The Composer's Wife, Then the Composer

Cantacuzino died in 1913. The palace passed to his son Mihail, who died prematurely in 1929. Mihail's widow Maria - known to friends as Maruca - was an elegant, restless woman with literary friends and her own romantic complications. In December 1939, she married George Enescu - the violinist, composer, and conductor whom Yehudi Menuhin would later call his master and the greatest musical phenomenon since Mozart. Enescu was Romania's most famous artist; he is still on the country's currency. He and Maruca lived in the palace through the war years, in increasingly modest quarters - Communist nationalisation was coming, and the couple withdrew to a small annex in the garden rather than try to maintain the great salons. Enescu died in Paris in 1955. Maruca's will stipulated that the palace become a museum to her husband's memory. In 1956 the National Museum George Enescu opened in the building. The composer's piano, his violins, his manuscripts, and the photographs that mapped his quiet, devoted, internationally celebrated life are all here.

What the Walls Hold

Of the original suite of rooms only about five are open to visitors today; the rest of the palace is occupied by various cultural institutions.

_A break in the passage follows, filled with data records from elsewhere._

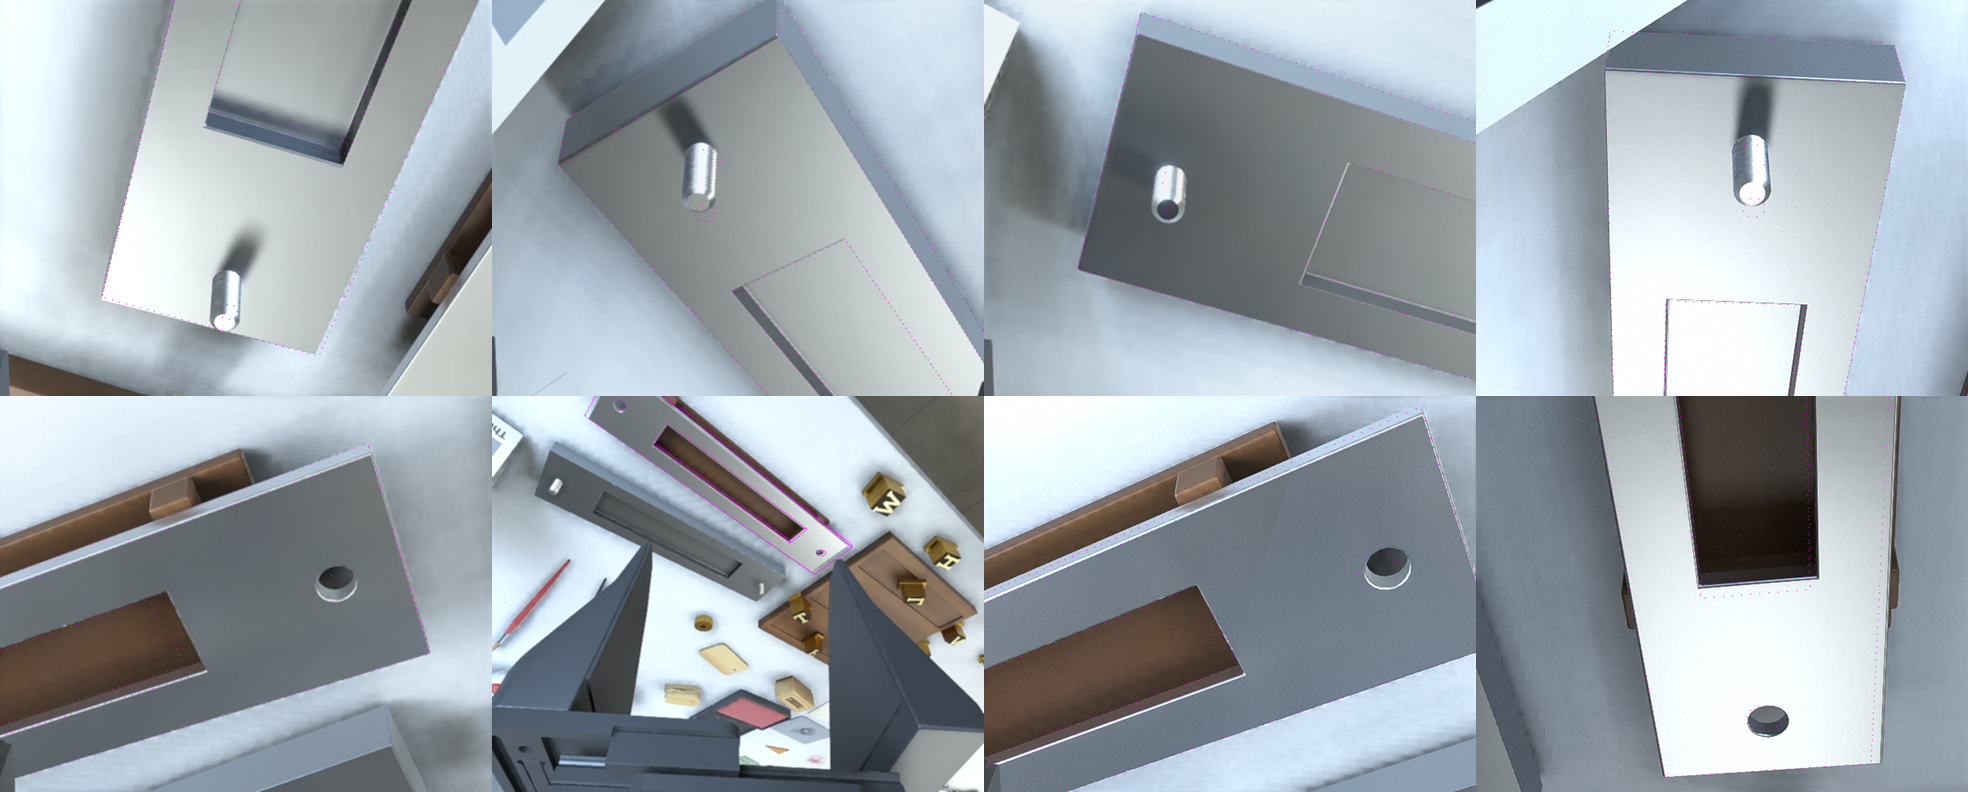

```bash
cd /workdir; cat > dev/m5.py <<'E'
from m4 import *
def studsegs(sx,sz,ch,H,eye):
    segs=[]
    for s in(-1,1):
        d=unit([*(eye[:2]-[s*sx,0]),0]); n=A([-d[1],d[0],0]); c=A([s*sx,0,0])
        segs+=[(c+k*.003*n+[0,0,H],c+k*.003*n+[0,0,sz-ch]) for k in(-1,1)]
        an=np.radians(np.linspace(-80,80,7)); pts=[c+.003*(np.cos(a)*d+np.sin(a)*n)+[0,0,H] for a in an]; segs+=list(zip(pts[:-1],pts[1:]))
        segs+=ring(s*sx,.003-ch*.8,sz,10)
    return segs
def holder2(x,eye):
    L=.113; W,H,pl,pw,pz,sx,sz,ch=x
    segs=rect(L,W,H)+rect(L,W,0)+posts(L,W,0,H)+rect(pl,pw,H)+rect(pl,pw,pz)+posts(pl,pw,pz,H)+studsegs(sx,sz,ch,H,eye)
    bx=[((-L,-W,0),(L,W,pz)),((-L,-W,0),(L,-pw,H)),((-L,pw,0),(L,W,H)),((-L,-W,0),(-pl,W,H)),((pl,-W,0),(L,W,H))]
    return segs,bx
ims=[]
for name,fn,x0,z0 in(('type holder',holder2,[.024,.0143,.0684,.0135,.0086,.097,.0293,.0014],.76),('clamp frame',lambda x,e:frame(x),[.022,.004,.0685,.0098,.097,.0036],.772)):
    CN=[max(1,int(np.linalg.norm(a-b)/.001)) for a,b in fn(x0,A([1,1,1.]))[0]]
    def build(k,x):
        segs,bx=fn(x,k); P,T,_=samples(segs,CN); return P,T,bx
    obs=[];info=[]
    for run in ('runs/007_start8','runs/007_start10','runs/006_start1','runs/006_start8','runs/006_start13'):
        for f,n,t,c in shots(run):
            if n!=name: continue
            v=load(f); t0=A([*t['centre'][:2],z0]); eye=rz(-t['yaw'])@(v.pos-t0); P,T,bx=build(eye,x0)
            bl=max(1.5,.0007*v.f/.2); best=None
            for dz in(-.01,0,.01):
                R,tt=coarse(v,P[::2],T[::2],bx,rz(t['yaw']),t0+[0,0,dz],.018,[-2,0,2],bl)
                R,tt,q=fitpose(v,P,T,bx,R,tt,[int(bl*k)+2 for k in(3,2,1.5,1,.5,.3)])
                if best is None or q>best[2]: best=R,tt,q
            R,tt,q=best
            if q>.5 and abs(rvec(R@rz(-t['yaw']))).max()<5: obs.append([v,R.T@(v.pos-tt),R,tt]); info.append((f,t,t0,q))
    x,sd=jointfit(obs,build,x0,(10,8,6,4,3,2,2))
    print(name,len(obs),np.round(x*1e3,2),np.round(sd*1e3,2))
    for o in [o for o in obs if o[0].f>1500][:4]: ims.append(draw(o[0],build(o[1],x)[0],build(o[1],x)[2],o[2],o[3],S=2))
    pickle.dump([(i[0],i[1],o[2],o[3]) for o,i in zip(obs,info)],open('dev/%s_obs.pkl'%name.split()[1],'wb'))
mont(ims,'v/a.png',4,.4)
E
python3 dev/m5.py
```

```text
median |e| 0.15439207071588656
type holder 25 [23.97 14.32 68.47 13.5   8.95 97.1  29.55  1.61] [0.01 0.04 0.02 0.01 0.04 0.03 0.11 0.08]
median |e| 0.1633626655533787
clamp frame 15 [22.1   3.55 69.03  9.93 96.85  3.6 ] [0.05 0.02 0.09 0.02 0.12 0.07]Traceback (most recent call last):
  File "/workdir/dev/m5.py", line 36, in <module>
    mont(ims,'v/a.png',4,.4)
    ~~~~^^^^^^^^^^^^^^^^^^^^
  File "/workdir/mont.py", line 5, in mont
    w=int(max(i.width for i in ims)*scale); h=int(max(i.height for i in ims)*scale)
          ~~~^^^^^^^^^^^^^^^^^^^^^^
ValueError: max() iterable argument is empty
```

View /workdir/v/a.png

But the five public rooms are enough. Vermont's medallions still hang above the doors, including Shepherd with Sheep and Peasant Woman with Vessel - the latter painted under the influence of Nicolae Grigorescu, the founding father of modern Romanian painting, whose rural subjects shaped how Romanians saw their own countryside through the late nineteenth and early twentieth centuries. Rococo Revival stuccos foam across the chimneypieces in vines and shells and laughing cherubs. The ceiling of the main salon is dense with painted decoration. In the entrance hall a glass-and-metal canopy filters the light coming in from the avenue. Stand in any of these rooms and the palace's two lives press together - the Belle Epoque balls and the quiet music of Enescu's later years, when he played for friends in a house too large for his quiet way of being.

The Avenue, Still Walking

Calea Victoriei survived Ceausescu's bulldozers more or less intact, partly because it ran north of the great demolition zone he opened up to build the Centrul Civic and the Palace of the Parliament. The Cantacuzino Palace, with its lions and its glass canopy and its Beaux Arts stone, is one of a string of belle epoque survivors along this stretch - the CEC Palace, the Athenaeum, the Athene Palace Hilton, the National Military Circle. Walk the avenue today and the buildings still talk to one another. The Cantacuzino Palace talks loudest. Its proportions are the most extravagant. Its lions are the most theatrical. And the museum inside it makes the case that even a country whose twentieth century was as brutal as Romania's can hold onto its quieter, more elegant moments - if it chooses to. The Nabob built the palace to be admired. The composer's widow turned it into something more lasting. The rooms keep both legacies.

From the Air

Cantacuzino Palace is at 44.4487 N, 26.0884 E on Calea Victoriei in central Bucharest, Romania. Henri Coanda Airport (LROP/OTP) lies about 16 km north; Aurel Vlaicu (LRBS/BBU) is about 8 km north. Recommended viewing altitude 1,500-3,000 m AGL. The palace itself is a small target from above; navigate by Calea Victoriei running north-south through central Bucharest, with the Romanian Athenaeum and Revolution Square as nearby landmarks. The Palace of the Parliament's enormous bulk a little to the southwest provides an unmistakable orientation point.